Fast-forward to the 1800s and British soldiers. They were downing quinquina as an anti-malaria medicine like no other. The only problem was the awful bitterness of the stuff. So they added soda water, sugar, and gin. The popularity of tonic and the Gin and Tonic exploded from there.

Soda Water

Soda water is an effervescent beverage consisting of water charged with carbon dioxide.

Soda water was invented by Joseph Priestley, the same person who discovered oxygen. It’s fair to say he had some pretty good ideas bubble up in his lifetime.

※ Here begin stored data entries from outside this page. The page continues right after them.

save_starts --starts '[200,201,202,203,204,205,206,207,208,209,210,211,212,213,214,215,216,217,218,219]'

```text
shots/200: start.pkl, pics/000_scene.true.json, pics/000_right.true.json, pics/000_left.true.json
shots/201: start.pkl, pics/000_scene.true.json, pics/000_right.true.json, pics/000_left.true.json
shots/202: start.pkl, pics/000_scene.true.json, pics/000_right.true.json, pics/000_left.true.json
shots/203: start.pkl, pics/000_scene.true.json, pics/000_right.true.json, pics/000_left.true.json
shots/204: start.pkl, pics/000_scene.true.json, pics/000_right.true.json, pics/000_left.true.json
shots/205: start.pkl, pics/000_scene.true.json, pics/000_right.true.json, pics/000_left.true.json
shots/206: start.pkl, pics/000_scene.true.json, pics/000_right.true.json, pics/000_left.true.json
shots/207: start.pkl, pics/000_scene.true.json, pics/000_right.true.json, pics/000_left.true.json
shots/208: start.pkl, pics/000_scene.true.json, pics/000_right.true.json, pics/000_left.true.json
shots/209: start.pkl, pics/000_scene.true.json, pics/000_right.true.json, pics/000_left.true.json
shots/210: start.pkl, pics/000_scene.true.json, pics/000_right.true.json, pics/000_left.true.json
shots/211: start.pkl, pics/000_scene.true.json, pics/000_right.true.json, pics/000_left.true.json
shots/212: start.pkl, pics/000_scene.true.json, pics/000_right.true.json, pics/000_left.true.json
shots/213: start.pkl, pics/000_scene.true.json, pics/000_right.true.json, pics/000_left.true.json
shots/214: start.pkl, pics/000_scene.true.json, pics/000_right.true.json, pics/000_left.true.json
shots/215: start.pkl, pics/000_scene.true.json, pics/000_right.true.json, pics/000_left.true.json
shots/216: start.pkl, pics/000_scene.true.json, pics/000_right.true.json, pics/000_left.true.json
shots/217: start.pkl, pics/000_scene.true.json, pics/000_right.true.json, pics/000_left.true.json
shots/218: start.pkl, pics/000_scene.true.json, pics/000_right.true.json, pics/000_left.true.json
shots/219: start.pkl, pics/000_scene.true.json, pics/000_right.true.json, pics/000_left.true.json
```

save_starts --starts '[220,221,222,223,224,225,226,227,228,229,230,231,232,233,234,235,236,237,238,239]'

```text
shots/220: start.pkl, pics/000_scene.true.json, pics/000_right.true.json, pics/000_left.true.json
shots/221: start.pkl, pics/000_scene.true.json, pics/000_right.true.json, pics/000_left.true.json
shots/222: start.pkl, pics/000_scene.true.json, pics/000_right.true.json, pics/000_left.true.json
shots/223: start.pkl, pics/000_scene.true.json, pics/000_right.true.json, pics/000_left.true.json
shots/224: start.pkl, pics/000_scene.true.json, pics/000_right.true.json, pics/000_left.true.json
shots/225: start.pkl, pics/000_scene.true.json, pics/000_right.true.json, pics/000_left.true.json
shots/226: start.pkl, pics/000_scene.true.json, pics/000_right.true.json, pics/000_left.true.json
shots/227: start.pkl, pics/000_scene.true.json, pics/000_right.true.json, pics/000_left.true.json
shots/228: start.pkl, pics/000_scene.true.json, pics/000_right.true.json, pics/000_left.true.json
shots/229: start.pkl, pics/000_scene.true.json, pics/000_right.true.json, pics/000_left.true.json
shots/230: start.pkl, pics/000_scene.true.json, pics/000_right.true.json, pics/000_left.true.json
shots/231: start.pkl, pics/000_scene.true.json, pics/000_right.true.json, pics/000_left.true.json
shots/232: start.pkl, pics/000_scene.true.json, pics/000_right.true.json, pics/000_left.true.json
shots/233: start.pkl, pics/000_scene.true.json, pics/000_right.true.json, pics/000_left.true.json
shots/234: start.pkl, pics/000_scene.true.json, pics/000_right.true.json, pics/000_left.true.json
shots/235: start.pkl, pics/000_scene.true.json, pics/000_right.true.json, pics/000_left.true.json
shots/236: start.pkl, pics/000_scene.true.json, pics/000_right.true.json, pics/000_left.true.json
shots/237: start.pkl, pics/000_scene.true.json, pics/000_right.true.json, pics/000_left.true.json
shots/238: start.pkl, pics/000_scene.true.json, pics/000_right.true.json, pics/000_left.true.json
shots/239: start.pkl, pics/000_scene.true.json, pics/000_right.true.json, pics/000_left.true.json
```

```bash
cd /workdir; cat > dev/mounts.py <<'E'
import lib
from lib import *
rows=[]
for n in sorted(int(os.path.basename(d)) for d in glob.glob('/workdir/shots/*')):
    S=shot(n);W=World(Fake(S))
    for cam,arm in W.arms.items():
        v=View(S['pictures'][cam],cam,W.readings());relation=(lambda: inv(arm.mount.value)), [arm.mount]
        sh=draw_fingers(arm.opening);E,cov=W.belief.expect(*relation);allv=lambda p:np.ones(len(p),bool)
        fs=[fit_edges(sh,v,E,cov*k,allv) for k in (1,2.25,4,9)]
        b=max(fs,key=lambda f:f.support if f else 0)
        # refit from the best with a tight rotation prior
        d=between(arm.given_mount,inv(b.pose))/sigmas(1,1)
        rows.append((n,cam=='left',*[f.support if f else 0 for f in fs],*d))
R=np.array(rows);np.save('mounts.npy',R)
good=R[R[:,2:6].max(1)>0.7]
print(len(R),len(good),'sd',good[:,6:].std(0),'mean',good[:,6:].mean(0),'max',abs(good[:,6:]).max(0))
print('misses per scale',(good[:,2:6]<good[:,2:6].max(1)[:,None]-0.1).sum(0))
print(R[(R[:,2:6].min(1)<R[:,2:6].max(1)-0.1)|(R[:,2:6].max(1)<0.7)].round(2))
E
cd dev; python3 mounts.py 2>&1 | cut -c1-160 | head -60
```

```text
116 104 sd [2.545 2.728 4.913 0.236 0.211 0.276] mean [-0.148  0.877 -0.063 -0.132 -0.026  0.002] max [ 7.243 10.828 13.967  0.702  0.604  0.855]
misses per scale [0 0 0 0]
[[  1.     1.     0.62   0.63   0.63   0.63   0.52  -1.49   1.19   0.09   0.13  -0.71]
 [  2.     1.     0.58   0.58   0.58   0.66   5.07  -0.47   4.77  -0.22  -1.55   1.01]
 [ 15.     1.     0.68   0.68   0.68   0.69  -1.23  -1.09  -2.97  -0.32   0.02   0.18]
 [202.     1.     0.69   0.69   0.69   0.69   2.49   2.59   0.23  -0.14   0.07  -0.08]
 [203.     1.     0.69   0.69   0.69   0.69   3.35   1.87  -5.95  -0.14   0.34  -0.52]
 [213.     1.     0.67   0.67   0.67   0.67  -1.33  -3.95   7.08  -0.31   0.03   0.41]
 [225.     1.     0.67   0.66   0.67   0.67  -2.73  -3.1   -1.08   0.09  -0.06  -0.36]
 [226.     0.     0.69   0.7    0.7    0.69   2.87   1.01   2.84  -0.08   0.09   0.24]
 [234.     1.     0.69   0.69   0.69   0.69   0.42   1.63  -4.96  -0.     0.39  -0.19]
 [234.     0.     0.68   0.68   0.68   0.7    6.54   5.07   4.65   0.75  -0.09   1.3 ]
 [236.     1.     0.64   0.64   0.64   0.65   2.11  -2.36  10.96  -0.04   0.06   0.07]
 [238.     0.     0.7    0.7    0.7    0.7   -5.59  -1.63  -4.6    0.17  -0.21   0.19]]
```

Priestley, inspired by the natural carbonation from beer and Champagne, isolated carbon dioxide and figured out how to put it into water. Voilà: soda water, a.k.a carbonated water, a.k.a regular water with bubbles. He won the Royal Society’s Copley Prize — the world’s oldest scientific prize — for his carbonated water.

Seltzer


Seltzer is a naturally effervescent mineral water containing common salt and small quantities of sodium, calcium, and magnesium carbonates.

If you live in Brooklyn, you’d be forgiven for thinking that LaCroix recently invented seltzer and the sparkling drink in general is some hot new invented trend. It’s not. There’s a whole book on the history and culture of seltzer by Barry Joseph called “Seltzertopia: The Effervescent Age.” In it, he talks about the spas in the German town Niederselters in the 1700s. Niederselters bottled the bubbly from their spa and sent it around the world. Americans got lazy with the town name and shortened it to seltzer.